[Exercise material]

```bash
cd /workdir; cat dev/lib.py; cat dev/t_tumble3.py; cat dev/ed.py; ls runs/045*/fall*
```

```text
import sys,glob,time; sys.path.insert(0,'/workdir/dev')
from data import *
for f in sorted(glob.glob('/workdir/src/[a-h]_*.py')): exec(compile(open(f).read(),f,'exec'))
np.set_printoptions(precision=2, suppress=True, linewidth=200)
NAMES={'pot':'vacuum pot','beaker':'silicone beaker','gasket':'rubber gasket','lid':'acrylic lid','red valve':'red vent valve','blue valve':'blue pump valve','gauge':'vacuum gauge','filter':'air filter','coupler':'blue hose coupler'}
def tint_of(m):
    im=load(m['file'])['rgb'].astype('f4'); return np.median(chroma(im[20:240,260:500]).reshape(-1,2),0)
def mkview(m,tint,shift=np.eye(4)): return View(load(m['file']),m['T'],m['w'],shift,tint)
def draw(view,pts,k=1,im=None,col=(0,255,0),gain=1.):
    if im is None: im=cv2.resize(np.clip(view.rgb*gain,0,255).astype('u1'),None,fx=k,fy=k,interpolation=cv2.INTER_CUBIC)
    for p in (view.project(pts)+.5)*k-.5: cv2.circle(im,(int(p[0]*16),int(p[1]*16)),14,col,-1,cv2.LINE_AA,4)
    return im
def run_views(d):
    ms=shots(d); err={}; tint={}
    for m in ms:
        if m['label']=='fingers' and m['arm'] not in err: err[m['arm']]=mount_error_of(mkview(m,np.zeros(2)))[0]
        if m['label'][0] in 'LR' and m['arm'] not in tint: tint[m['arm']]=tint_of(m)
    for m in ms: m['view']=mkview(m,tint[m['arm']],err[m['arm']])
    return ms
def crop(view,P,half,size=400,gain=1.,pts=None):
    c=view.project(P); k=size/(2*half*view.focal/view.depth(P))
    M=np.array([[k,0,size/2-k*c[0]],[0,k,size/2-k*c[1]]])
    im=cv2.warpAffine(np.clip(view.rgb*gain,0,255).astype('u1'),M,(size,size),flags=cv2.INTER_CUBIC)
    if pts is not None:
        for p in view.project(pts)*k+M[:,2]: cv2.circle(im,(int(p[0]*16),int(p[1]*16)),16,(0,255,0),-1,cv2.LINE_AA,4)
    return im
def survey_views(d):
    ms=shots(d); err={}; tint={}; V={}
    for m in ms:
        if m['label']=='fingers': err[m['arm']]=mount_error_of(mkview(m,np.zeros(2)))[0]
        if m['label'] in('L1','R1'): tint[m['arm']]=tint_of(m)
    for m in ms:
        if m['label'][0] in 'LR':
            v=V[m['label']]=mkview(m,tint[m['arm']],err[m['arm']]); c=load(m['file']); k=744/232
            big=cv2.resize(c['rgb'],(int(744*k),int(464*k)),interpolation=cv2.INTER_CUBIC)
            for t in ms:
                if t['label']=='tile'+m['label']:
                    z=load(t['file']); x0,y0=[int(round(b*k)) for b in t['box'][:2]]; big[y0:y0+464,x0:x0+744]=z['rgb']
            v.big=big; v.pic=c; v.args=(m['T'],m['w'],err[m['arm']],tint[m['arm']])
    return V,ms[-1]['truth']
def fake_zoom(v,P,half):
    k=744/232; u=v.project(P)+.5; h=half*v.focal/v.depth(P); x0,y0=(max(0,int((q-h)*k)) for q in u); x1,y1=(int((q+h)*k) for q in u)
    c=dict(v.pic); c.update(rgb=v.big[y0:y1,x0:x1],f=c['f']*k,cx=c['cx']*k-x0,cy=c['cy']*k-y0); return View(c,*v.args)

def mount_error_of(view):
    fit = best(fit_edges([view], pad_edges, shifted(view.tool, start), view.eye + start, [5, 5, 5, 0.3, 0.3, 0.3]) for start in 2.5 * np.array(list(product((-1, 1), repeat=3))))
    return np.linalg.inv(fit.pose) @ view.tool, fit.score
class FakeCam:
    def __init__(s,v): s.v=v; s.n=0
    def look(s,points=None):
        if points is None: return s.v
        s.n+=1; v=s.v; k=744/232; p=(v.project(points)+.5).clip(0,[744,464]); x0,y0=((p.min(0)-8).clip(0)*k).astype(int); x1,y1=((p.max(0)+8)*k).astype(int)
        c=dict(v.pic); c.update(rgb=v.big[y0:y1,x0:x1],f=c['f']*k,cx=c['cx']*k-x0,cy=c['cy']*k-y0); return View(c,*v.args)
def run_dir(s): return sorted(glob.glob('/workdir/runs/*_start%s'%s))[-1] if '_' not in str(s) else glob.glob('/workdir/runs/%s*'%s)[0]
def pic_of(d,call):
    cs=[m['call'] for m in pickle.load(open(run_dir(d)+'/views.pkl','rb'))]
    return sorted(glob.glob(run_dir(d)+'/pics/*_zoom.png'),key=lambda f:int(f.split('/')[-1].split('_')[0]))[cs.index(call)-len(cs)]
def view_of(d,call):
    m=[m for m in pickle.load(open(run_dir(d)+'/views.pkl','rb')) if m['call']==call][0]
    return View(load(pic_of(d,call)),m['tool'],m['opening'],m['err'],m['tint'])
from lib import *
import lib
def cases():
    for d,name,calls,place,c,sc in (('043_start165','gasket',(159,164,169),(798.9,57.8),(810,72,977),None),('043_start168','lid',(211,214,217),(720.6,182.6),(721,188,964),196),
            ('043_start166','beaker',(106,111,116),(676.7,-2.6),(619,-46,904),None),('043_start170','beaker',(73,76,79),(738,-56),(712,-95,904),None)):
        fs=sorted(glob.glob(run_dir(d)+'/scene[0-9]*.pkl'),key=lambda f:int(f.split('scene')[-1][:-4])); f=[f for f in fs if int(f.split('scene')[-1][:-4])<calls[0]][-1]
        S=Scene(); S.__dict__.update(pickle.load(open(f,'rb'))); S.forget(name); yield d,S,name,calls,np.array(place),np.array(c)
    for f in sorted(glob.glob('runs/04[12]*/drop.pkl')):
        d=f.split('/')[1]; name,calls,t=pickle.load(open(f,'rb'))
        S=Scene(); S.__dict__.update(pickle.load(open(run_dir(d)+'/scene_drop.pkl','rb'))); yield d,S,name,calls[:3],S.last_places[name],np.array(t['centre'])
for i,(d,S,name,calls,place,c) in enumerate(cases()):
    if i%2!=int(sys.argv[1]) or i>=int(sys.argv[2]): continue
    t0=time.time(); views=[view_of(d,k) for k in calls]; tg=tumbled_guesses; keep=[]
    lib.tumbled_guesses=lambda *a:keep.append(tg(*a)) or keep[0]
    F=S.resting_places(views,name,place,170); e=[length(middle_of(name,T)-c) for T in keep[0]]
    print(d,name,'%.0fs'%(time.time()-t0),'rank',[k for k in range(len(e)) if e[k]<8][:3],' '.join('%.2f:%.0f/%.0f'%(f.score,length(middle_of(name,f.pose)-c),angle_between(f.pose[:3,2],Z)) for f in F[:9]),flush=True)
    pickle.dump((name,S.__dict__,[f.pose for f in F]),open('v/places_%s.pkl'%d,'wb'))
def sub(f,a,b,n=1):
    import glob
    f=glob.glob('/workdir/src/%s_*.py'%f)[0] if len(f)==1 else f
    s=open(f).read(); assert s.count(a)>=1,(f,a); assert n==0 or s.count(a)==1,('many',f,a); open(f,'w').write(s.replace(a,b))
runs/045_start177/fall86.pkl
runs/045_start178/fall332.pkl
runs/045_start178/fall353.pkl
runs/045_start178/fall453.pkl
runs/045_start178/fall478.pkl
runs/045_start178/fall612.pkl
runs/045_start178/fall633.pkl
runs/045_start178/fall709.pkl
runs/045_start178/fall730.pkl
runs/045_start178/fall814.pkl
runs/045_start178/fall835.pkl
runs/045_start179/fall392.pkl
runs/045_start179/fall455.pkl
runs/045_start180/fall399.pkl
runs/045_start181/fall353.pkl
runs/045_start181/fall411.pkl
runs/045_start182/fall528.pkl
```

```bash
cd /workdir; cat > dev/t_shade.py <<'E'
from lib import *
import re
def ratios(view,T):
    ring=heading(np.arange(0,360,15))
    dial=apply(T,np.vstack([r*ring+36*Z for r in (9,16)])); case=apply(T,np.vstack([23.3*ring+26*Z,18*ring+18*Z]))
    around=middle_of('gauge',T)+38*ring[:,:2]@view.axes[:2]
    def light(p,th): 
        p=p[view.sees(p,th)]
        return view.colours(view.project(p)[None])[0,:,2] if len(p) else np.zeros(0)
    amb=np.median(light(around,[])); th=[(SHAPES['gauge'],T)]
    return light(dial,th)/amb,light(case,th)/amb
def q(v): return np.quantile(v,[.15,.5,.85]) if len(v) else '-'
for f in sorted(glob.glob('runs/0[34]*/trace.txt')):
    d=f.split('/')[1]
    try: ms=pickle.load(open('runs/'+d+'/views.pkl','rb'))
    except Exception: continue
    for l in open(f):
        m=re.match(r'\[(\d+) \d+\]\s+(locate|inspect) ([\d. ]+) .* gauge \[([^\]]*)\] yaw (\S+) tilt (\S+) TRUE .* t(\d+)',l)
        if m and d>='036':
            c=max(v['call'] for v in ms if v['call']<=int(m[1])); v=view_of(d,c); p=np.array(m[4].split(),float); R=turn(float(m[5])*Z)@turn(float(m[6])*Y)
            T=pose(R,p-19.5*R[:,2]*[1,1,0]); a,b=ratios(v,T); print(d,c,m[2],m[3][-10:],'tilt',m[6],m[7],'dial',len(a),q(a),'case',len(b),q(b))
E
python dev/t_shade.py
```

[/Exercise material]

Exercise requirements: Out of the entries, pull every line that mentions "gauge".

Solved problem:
NAMES={'pot':'vacuum pot','beaker':'silicone beaker','gasket':'rubber gasket','lid':'acrylic lid','red valve':'red vent valve','blue valve':'blue pump valve','gauge':'vacuum gauge','filter':'air filter','coupler':'blue hose coupler'}
    around=middle_of('gauge',T)+38*ring[:,:2]@view.axes[:2]
    amb=np.median(light(around,[])); th=[(SHAPES['gauge'],T)]
        m=re.match(r'\[(\d+) \d+\]\s+(locate|inspect) ([\d. ]+) .* gauge \[([^\]]*)\] yaw (\S+) tilt (\S+) TRUE .* t(\d+)',l)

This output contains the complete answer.